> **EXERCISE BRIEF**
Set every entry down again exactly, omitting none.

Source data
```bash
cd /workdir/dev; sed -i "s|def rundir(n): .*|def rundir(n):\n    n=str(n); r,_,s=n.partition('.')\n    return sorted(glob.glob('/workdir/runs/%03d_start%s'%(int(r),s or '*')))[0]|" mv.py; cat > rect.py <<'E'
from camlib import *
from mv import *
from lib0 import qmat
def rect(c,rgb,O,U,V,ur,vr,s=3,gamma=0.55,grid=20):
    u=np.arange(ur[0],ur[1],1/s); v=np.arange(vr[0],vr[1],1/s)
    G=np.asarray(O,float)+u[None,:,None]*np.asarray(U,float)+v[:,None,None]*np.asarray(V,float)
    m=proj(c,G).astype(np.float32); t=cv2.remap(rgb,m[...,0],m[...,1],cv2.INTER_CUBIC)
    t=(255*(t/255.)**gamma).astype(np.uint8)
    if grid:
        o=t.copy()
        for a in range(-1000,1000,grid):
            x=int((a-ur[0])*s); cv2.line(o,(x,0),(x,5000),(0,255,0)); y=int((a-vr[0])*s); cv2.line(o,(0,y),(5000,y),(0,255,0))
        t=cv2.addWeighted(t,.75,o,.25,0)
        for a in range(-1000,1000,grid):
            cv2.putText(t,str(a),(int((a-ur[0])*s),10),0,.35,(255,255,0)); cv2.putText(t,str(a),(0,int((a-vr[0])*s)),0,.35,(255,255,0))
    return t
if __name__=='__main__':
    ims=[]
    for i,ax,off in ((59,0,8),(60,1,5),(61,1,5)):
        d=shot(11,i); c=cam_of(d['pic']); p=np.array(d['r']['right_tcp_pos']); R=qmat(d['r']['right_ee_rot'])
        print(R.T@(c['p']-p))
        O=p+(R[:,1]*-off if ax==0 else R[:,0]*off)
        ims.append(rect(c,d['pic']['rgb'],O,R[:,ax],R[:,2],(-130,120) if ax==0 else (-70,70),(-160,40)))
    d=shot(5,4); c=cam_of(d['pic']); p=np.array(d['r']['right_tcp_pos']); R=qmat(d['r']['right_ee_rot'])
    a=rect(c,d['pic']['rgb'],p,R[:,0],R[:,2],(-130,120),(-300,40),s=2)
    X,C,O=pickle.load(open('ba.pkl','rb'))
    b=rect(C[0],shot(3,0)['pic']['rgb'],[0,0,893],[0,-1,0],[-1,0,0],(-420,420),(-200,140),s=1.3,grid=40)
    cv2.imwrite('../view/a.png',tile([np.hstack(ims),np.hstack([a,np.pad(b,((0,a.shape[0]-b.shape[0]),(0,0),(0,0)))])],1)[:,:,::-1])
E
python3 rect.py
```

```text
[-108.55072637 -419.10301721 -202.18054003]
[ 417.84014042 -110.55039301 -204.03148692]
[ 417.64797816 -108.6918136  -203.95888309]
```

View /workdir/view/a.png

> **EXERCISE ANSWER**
```bash
cd /workdir/dev; sed -i "s|def rundir(n): .*|def rundir(n):\n    n=str(n); r,_,s=n.partition('.')\n    return sorted(glob.glob('/workdir/runs/%03d_start%s'%(int(r),s or '*')))[0]|" mv.py; cat > rect.py <<'E'
from camlib import *
from mv import *
from lib0 import qmat
def rect(c,rgb,O,U,V,ur,vr,s=3,gamma=0.55,grid=20):
    u=np.arange(ur[0],ur[1],1/s); v=np.arange(vr[0],vr[1],1/s)
    G=np.asarray(O,float)+u[None,:,None]*np.asarray(U,float)+v[:,None,None]*np.asarray(V,float)
    m=proj(c,G).astype(np.float32); t=cv2.remap(rgb,m[...,0],m[...,1],cv2.INTER_CUBIC)
    t=(255*(t/255.)**gamma).astype(np.uint8)
    if grid:
        o=t.copy()
        for a in range(-1000,1000,grid):
            x=int((a-ur[0])*s); cv2.line(o,(x,0),(x,5000),(0,255,0)); y=int((a-vr[0])*s); cv2.line(o,(0,y),(5000,y),(0,255,0))
        t=cv2.addWeighted(t,.75,o,.25,0)
        for a in range(-1000,1000,grid):
            cv2.putText(t,str(a),(int((a-ur[0])*s),10),0,.35,(255,255,0)); cv2.putText(t,str(a),(0,int((a-vr[0])*s)),0,.35,(255,255,0))
    return t
if __name__=='__main__':
    ims=[]
    for i,ax,off in ((59,0,8),(60,1,5),(61,1,5)):
        d=shot(11,i); c=cam_of(d['pic']); p=np.array(d['r']['right_tcp_pos']); R=qmat(d['r']['right_ee_rot'])
        print(R.T@(c['p']-p))
        O=p+(R[:,1]*-off if ax==0 else R[:,0]*off)
        ims.append(rect(c,d['pic']['rgb'],O,R[:,ax],R[:,2],(-130,120) if ax==0 else (-70,70),(-160,40)))
    d=shot(5,4); c=cam_of(d['pic']); p=np.array(d['r']['right_tcp_pos']); R=qmat(d['r']['right_ee_rot'])
    a=rect(c,d['pic']['rgb'],p,R[:,0],R[:,2],(-130,120),(-300,40),s=2)
    X,C,O=pickle.load(open('ba.pkl','rb'))
    b=rect(C[0],shot(3,0)['pic']['rgb'],[0,0,893],[0,-1,0],[-1,0,0],(-420,420),(-200,140),s=1.3,grid=40)
    cv2.imwrite('../view/a.png',tile([np.hstack(ims),np.hstack([a,np.pad(b,((0,a.shape[0]-b.shape[0]),(0,0),(0,0)))])],1)[:,:,::-1])
E
python3 rect.py
```

```text
[-108.55072637 -419.10301721 -202.18054003]
[ 417.84014042 -110.55039301 -204.03148692]
[ 417.64797816 -108.6918136  -203.95888309]
```

View /workdir/view/a.png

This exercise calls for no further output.